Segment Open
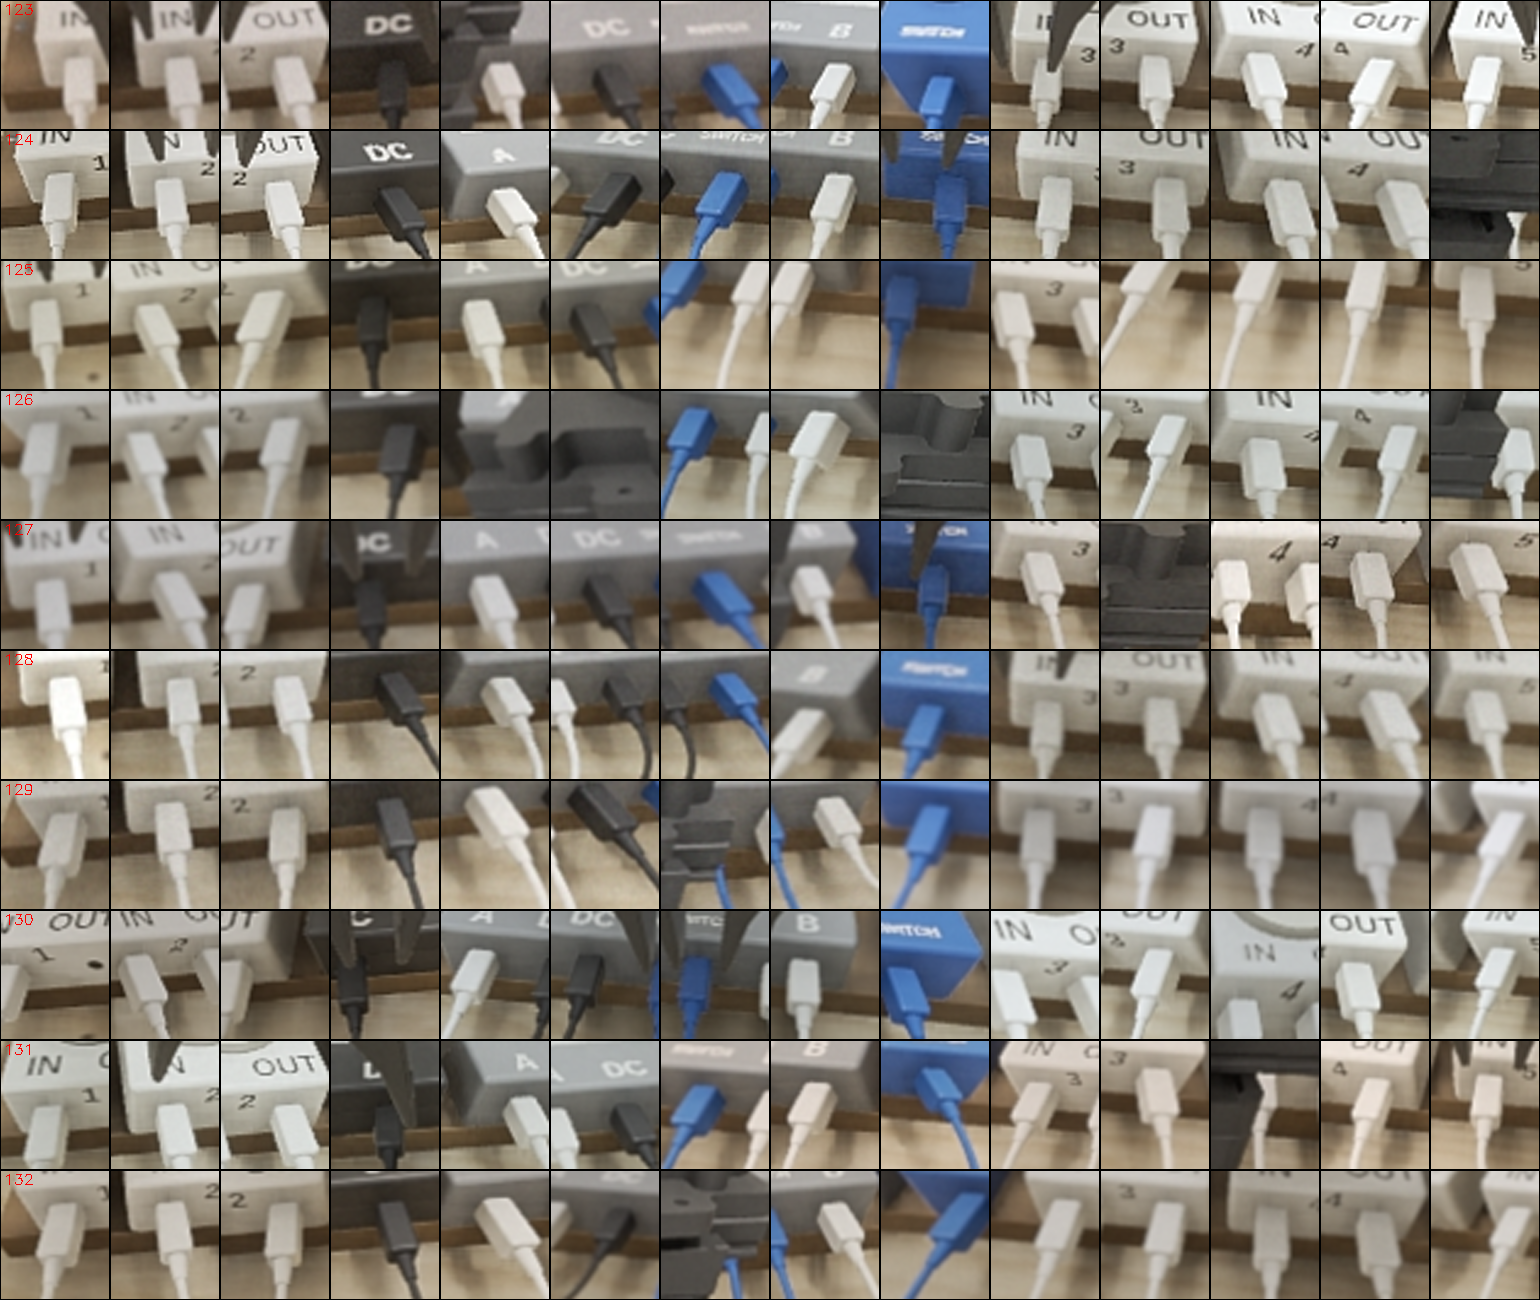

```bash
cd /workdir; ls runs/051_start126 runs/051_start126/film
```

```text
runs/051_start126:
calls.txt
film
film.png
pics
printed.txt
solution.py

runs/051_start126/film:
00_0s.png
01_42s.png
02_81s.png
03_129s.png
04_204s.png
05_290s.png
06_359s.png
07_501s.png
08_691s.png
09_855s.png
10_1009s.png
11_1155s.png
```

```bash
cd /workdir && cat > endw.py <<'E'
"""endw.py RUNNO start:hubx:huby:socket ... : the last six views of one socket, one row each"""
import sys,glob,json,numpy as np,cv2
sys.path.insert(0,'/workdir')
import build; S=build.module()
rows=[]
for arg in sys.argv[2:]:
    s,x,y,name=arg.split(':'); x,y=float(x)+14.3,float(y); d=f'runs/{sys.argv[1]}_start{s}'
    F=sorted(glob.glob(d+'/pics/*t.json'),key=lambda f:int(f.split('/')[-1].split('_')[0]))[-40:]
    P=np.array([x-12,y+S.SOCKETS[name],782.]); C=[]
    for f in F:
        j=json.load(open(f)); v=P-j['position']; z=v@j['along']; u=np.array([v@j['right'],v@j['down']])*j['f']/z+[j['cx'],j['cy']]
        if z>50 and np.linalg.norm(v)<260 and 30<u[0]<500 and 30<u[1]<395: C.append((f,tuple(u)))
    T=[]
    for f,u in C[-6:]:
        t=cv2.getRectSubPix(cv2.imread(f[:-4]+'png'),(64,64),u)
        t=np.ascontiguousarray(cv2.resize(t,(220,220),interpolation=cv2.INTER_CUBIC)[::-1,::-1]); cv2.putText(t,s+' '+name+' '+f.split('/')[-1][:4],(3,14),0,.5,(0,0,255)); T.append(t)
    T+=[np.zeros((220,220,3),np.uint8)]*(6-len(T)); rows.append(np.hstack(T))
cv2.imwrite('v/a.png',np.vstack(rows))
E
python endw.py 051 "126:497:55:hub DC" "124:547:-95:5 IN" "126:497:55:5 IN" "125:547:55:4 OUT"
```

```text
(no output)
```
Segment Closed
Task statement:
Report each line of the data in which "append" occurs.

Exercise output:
        if z>50 and np.linalg.norm(v)<260 and 30<u[0]<500 and 30<u[1]<395: C.append((f,tuple(u)))
        t=np.ascontiguousarray(cv2.resize(t,(220,220),interpolation=cv2.INTER_CUBIC)[::-1,::-1]); cv2.putText(t,s+' '+name+' '+f.split('/')[-1][:4],(3,14),0,.5,(0,0,255)); T.append(t)
    T+=[np.zeros((220,220,3),np.uint8)]*(6-len(T)); rows.append(np.hstack(T))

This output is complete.